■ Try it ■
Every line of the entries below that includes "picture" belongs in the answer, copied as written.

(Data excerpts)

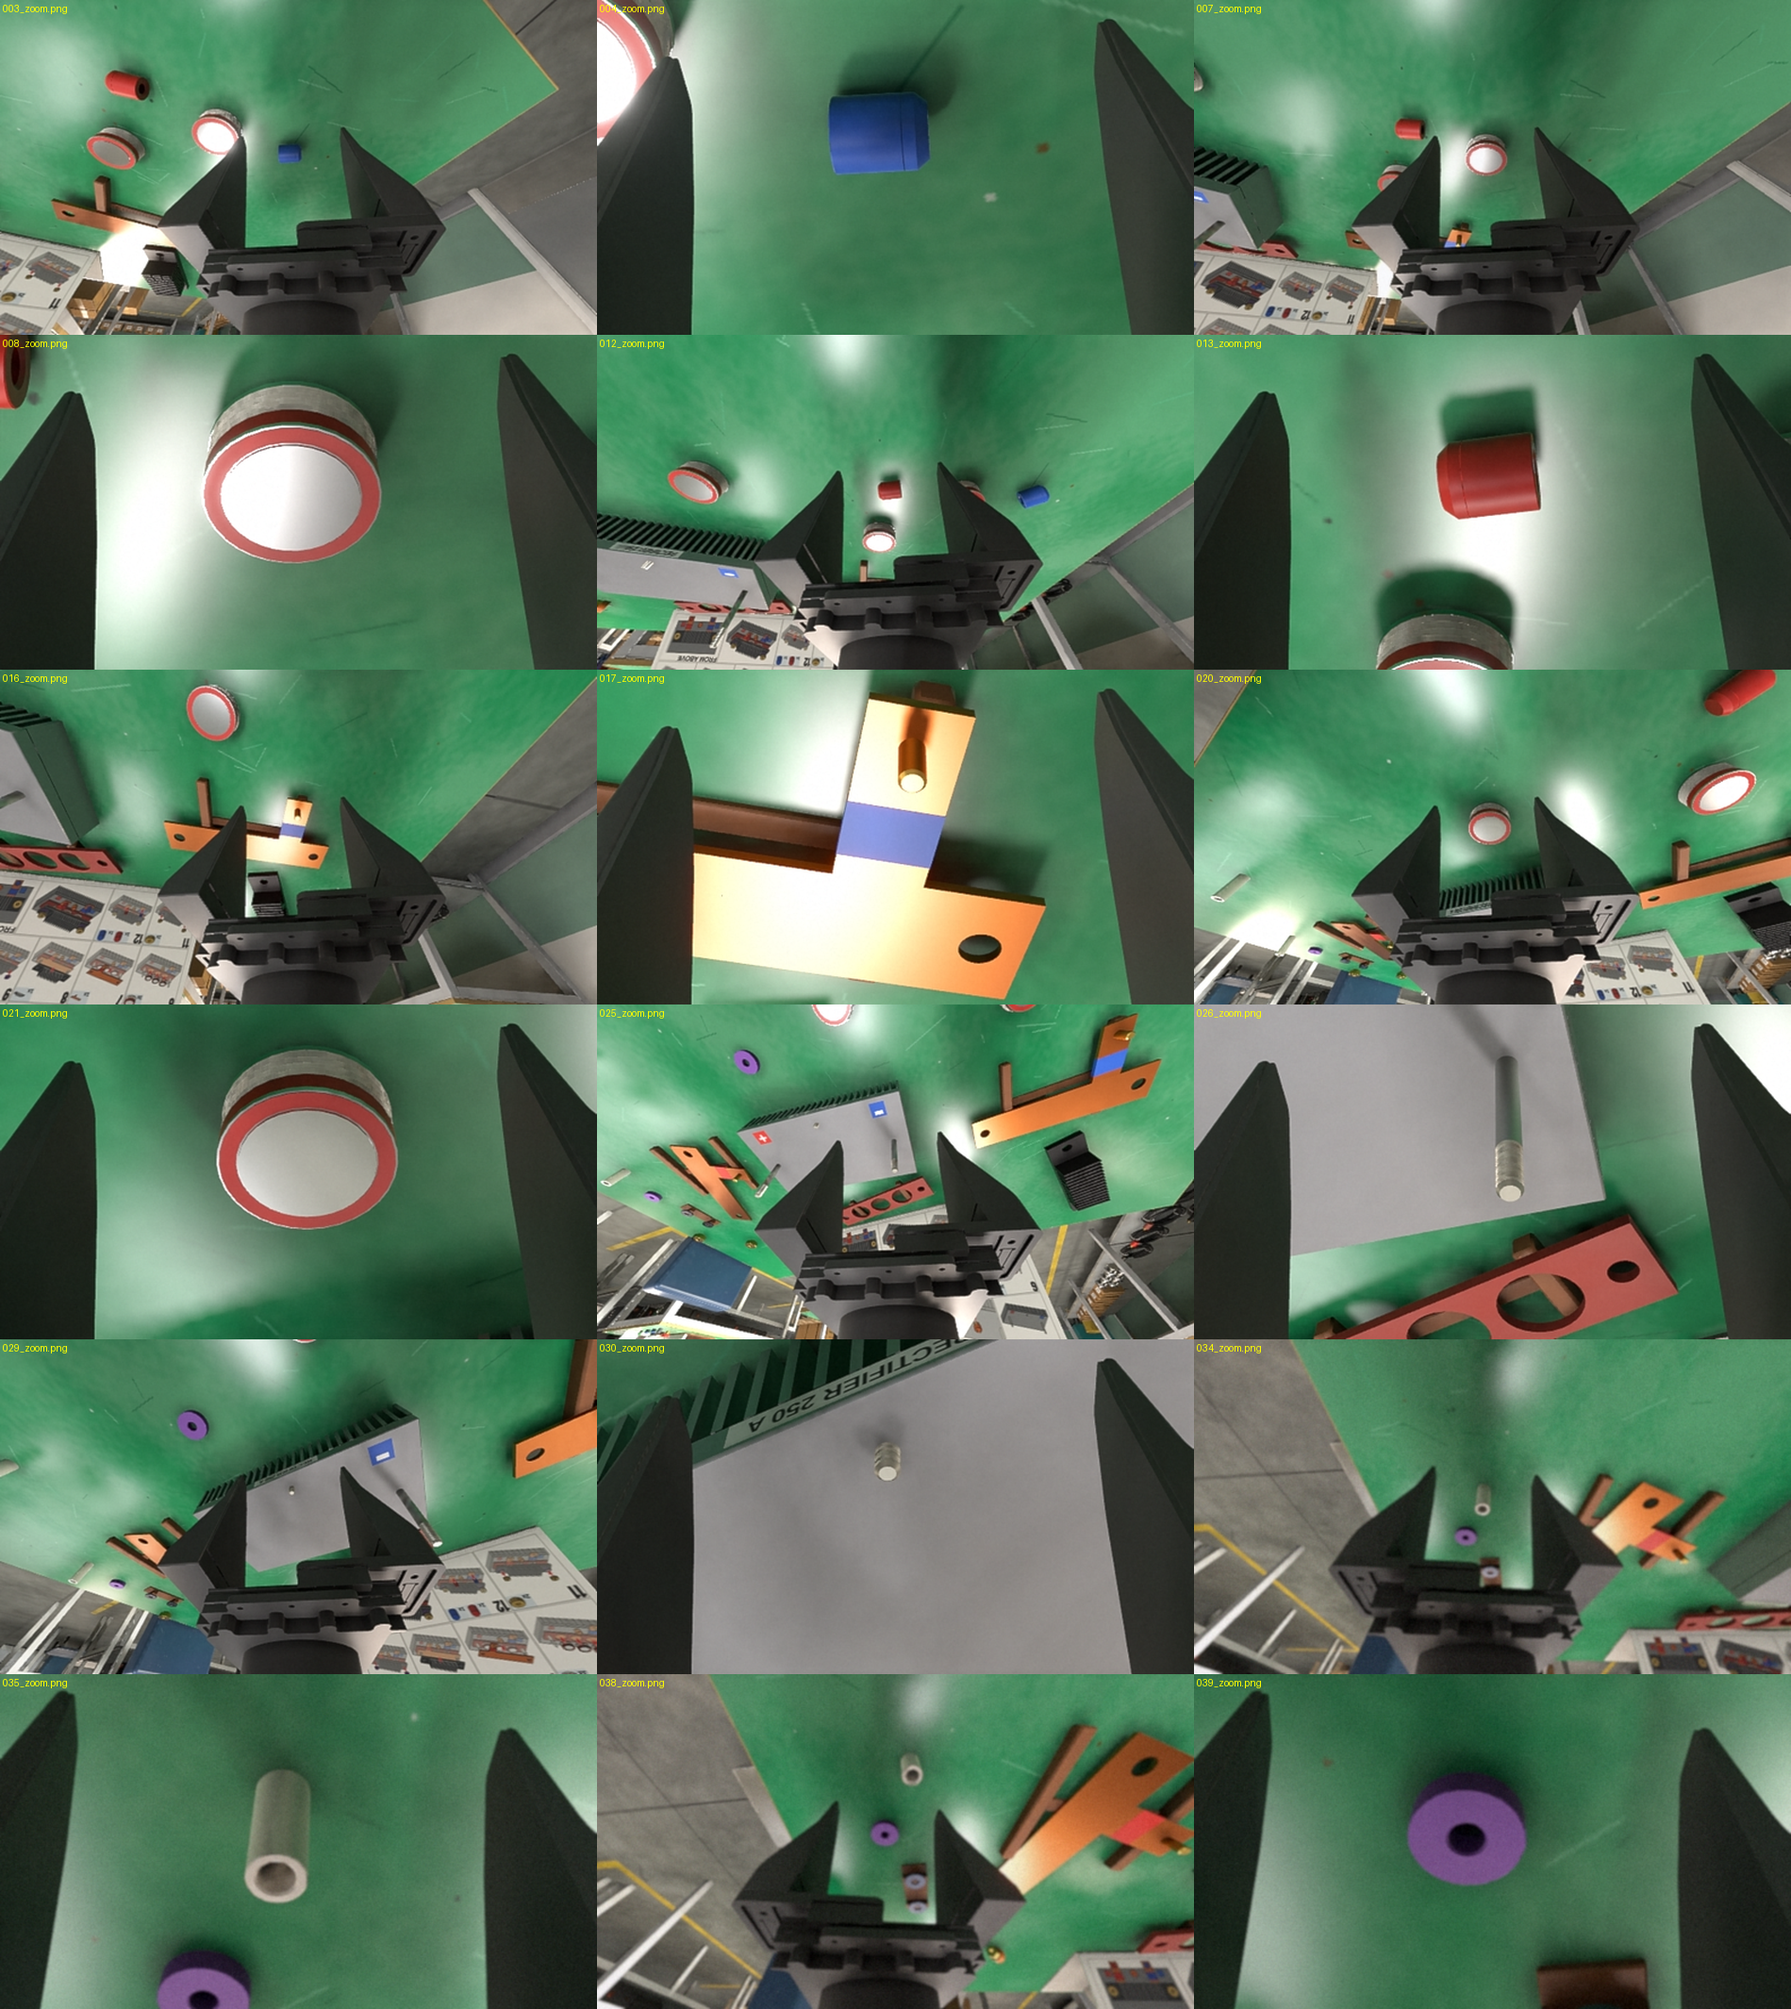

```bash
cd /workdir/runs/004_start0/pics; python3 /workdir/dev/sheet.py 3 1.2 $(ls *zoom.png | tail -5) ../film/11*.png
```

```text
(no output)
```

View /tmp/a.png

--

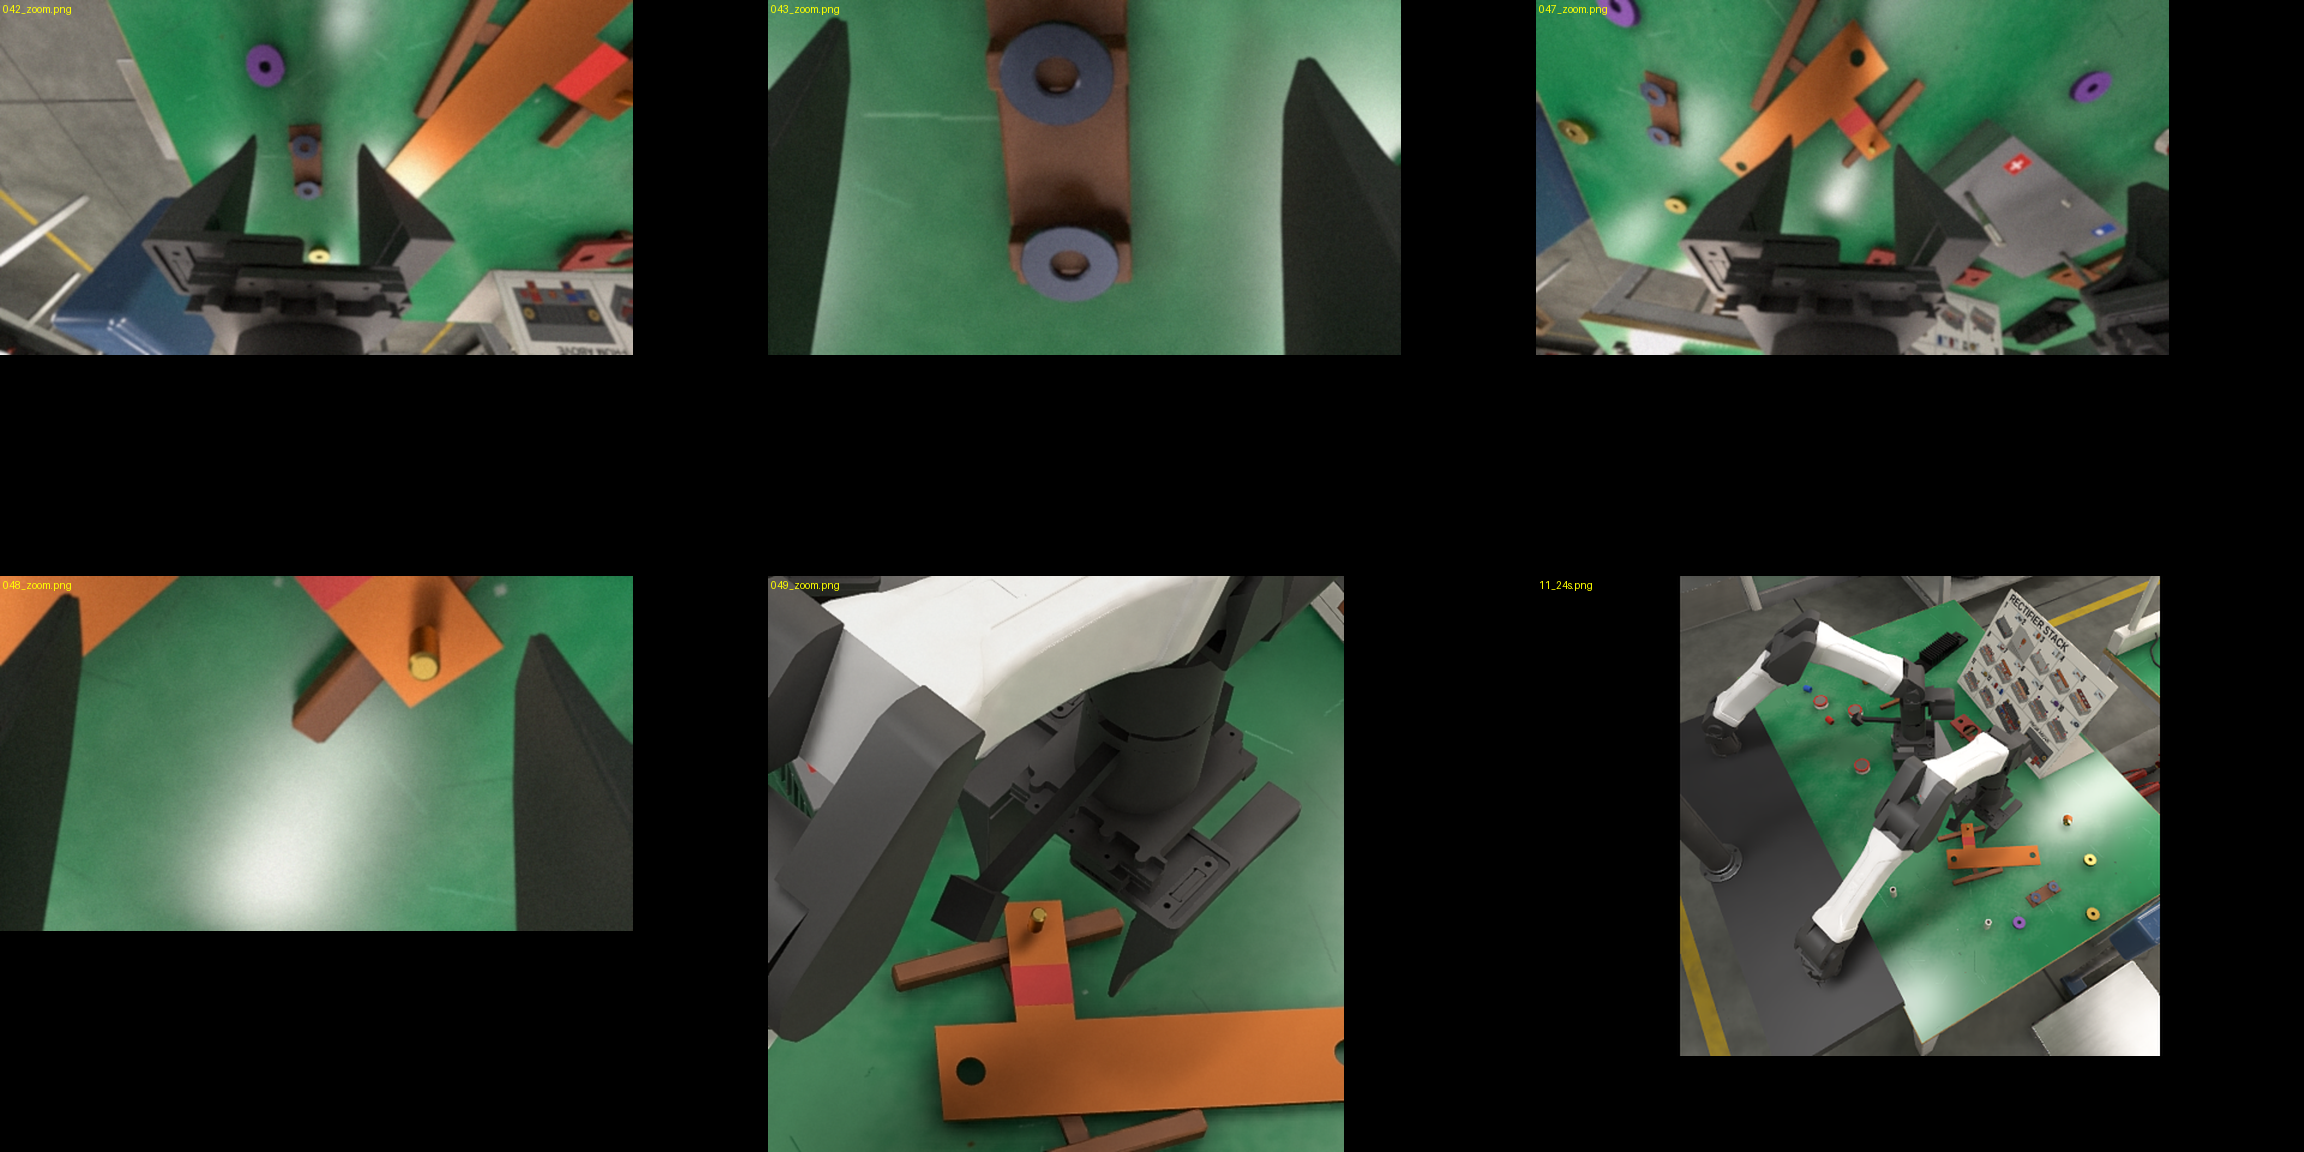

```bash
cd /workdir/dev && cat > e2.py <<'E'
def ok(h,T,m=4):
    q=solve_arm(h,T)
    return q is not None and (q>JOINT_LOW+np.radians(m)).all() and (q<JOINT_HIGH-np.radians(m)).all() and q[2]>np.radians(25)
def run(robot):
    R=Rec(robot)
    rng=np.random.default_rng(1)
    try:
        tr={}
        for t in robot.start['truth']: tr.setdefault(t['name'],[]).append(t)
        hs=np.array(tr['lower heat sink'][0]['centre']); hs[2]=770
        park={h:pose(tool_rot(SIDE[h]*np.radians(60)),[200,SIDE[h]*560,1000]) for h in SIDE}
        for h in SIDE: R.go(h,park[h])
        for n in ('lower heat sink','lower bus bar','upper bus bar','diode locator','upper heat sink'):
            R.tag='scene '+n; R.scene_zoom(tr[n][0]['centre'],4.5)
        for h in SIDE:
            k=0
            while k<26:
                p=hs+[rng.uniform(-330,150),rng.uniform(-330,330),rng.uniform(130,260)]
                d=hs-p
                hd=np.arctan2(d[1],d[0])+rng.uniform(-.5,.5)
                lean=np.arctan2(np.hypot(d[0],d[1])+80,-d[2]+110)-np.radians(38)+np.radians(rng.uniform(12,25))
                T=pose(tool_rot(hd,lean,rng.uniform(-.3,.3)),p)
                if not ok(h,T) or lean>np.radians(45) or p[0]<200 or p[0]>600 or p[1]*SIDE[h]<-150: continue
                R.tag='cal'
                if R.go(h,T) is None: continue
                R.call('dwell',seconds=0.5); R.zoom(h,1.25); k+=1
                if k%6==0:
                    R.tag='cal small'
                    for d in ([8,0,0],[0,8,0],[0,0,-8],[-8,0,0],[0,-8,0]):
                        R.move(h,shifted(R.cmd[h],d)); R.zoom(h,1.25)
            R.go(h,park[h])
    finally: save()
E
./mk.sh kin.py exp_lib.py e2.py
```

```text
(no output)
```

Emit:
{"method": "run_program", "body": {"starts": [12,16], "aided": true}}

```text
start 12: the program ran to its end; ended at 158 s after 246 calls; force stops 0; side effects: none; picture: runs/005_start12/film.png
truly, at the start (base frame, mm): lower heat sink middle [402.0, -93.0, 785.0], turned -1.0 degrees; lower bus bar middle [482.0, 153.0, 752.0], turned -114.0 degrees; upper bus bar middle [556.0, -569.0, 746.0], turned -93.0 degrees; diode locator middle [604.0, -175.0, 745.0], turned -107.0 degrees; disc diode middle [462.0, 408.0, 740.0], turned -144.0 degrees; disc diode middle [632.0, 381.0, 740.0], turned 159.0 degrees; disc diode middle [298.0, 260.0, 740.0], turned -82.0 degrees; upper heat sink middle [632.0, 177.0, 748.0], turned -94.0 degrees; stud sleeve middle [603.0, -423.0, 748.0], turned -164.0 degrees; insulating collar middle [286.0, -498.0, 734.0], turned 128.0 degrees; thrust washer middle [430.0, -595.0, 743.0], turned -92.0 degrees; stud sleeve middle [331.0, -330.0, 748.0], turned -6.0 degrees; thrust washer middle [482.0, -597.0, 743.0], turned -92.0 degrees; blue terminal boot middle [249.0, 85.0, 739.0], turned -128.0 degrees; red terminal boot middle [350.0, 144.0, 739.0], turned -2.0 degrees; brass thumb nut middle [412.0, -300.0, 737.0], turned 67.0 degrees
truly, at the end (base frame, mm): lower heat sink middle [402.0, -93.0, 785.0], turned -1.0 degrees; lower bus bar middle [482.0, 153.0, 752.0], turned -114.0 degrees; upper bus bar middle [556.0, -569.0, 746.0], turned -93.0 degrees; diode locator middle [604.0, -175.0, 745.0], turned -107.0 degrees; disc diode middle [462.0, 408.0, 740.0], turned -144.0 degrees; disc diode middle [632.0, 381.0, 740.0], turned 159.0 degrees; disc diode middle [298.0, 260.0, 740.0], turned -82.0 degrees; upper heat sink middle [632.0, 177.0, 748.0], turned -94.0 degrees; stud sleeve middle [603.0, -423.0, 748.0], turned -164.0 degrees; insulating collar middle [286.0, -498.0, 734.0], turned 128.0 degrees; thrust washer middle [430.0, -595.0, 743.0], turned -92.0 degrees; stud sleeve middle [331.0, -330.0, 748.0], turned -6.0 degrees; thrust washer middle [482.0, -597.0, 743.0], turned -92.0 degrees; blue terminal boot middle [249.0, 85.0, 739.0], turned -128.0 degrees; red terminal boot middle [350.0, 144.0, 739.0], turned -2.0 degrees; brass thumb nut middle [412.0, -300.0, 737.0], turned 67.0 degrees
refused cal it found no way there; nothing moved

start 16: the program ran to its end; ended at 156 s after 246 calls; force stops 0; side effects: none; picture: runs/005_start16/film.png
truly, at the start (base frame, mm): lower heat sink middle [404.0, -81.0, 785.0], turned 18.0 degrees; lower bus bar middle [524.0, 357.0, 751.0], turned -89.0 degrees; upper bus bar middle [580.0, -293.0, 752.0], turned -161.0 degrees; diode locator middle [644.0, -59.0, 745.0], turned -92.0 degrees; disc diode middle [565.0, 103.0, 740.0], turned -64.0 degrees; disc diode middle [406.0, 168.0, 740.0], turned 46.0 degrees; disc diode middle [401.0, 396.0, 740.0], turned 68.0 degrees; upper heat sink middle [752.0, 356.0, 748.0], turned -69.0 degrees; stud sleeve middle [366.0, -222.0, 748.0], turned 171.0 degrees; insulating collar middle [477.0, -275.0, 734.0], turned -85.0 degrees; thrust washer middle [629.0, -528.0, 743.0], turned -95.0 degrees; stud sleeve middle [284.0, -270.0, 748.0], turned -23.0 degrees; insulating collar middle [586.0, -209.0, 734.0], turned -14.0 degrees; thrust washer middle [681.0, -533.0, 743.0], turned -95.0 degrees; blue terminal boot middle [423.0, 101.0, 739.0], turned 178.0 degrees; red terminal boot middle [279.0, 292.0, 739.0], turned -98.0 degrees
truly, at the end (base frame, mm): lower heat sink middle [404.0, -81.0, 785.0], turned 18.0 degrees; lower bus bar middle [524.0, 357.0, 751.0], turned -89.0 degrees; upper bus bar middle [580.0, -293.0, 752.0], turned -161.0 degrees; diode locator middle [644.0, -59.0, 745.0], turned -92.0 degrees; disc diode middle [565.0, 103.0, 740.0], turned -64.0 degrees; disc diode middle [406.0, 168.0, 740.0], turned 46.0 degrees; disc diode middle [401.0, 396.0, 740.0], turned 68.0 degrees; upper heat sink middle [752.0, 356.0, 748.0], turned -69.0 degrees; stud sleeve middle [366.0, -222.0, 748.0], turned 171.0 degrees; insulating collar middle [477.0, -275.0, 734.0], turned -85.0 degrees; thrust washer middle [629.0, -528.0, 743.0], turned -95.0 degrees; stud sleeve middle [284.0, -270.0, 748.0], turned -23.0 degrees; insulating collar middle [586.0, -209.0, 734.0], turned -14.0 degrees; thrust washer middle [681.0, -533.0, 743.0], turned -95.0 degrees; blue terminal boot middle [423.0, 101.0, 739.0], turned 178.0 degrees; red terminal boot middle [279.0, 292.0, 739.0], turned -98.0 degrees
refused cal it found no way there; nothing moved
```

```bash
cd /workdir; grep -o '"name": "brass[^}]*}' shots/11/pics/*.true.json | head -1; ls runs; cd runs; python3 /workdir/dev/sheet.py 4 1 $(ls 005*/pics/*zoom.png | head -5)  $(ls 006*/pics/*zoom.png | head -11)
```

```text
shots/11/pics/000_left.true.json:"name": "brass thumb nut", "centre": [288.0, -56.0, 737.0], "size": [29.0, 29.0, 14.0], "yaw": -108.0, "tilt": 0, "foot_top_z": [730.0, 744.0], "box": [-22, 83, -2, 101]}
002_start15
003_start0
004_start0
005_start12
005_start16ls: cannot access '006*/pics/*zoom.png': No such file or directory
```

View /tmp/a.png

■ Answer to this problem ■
start 12: the program ran to its end; ended at 158 s after 246 calls; force stops 0; side effects: none; picture: runs/005_start12/film.png
start 16: the program ran to its end; ended at 156 s after 246 calls; force stops 0; side effects: none; picture: runs/005_start16/film.png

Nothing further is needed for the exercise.